The Christian Science Monitor

The world is only just beginning to understand the extent to which individuals and nations may be and have been swayed by silent mental influence. A man prefers, of course, to believe that he is the master of his own conclusions and the arbiter of his own conduct; but let anyone ask himself how he arrived at any given conclusion or decided upon a certain line of conduct, and unless he can own to an intelligent conception of divine Principle upon which he relies for guidance, he will have to admit, if he is equal to the analysis, that he has been swayed throughout his career by influences not his own.

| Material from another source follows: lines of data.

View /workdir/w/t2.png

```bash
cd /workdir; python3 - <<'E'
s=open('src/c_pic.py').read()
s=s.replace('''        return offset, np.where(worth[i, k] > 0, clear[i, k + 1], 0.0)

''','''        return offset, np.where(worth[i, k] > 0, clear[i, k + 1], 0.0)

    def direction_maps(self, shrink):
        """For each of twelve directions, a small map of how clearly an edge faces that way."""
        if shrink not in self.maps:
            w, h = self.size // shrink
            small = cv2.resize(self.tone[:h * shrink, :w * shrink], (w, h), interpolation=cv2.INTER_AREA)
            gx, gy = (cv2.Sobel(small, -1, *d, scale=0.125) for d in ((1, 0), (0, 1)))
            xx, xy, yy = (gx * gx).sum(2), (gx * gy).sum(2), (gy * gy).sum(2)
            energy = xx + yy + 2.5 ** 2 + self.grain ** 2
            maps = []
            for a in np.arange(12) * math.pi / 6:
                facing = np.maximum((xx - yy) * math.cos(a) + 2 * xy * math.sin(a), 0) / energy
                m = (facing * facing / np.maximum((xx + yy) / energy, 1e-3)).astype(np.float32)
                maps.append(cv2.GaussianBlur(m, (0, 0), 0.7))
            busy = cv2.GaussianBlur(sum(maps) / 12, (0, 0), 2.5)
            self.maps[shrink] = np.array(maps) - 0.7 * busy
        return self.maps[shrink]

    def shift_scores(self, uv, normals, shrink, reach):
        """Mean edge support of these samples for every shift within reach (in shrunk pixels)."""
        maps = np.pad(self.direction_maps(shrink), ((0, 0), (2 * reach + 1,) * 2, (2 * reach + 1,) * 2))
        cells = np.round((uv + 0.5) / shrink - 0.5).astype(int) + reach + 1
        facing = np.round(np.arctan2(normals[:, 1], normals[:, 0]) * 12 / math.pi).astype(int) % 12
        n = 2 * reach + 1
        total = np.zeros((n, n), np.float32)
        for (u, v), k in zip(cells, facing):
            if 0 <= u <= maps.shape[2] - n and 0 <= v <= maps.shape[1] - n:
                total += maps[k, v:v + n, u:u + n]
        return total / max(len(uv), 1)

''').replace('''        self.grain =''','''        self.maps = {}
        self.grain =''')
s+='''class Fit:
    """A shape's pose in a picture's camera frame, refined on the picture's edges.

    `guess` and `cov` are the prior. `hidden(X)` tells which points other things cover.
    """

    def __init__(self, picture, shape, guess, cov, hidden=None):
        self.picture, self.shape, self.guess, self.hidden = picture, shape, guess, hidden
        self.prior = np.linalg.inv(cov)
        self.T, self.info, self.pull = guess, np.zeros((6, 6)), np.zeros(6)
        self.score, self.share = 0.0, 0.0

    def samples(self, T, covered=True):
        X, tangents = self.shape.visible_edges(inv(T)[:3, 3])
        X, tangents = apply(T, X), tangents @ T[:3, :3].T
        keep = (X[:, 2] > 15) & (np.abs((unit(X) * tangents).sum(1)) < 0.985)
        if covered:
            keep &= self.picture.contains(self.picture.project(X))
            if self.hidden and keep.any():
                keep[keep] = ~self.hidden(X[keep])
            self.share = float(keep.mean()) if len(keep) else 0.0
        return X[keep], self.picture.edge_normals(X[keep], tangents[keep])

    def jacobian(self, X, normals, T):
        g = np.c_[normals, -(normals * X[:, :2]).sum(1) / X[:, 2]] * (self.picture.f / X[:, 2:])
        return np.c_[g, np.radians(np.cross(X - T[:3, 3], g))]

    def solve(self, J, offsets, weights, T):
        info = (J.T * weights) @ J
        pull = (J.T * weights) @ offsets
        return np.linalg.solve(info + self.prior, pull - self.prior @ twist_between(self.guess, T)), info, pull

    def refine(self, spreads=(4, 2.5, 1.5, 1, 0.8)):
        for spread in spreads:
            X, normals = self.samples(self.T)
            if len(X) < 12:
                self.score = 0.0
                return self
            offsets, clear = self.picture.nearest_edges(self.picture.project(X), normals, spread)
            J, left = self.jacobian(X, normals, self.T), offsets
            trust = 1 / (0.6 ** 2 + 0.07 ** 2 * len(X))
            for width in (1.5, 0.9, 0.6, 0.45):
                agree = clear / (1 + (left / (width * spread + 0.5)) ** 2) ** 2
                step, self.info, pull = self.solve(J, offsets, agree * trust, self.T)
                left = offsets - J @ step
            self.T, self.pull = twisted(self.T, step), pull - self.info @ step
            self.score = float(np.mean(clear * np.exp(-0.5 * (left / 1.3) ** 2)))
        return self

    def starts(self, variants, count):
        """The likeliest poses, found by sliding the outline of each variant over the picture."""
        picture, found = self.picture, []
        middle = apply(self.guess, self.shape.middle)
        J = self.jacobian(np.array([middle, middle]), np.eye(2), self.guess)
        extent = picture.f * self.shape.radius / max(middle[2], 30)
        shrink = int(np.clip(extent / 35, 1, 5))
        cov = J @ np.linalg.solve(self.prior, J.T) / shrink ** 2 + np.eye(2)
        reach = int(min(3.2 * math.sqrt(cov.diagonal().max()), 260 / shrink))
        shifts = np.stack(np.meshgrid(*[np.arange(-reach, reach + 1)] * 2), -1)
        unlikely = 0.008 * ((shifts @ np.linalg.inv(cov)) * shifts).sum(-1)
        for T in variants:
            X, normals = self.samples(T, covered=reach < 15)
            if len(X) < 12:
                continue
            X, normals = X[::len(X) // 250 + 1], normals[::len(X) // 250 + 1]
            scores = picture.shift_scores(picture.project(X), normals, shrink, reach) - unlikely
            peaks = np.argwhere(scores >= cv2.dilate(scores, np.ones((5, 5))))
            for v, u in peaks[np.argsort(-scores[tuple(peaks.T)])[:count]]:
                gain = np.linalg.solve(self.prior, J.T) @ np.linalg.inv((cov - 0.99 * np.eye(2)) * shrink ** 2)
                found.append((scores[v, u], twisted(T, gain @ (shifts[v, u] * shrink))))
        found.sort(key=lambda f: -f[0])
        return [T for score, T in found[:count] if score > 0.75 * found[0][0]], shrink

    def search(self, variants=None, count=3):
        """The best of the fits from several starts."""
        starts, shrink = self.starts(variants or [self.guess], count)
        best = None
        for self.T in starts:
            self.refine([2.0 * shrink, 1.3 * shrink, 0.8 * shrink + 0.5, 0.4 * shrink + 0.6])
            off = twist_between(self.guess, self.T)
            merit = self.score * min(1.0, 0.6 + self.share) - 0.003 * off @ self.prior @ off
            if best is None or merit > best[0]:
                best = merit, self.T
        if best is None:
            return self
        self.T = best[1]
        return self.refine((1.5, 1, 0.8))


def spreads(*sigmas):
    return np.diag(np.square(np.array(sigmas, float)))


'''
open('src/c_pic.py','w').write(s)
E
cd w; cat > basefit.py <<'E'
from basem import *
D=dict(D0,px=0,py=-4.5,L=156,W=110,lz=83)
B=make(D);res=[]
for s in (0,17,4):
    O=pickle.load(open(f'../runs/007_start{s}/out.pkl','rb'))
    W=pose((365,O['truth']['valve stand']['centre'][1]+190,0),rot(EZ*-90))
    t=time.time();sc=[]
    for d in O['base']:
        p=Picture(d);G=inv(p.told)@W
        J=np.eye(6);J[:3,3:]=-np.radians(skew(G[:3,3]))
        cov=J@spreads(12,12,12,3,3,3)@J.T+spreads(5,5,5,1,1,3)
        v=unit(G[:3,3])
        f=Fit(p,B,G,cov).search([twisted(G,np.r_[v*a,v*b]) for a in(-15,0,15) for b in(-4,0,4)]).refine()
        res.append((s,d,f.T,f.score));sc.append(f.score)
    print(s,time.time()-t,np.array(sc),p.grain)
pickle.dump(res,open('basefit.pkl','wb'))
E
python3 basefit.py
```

Consider also what mortals call public opinion. Does it spring into existence panoplied and ready for the occasion, or is it a force gradually formed by the cumulative influence of one human mind upon another? What, again, is it that changes public opinion from, say, drab neutrality to an irresistible propulsion that drives a nation to act on the side of positive right; or what produces the utter depravity of a public opinion which would calmly support the wrecking of a world? The conclusion naturally is that as public opinion is only the sum of individual opinion, it is right or wrong according as that individual opinion is guided by Principle or shaped by human will; hence the need that the individual should know how to defend himself against the unseen influences of the carnal mind and to conform to Principle in which there is no mortal opinion. "In a world of sin and sensuality hastening to a greater development of power," Mrs. Eddy says on pages 82 and 83 of Science and Health, "it is wise earnestly to consider whether it is the human mind or the divine Mind which is influencing one."

Every individual needs to know, moreover, the reason why he should choose to be influenced by Principle instead of by human will; and until a man understands the reason for the choice, he is indeed unable to make the choice, because he is incapable of distinguishing between the real and the unreal, the good and the bad. Now Paul, in his letter to the Romans, distinctly stated the reason why men should repudiate the influence of mortal mind. "Because," he said, "the carnal mind is enmity against God: for it is not subject to the law of God, neither indeed can be."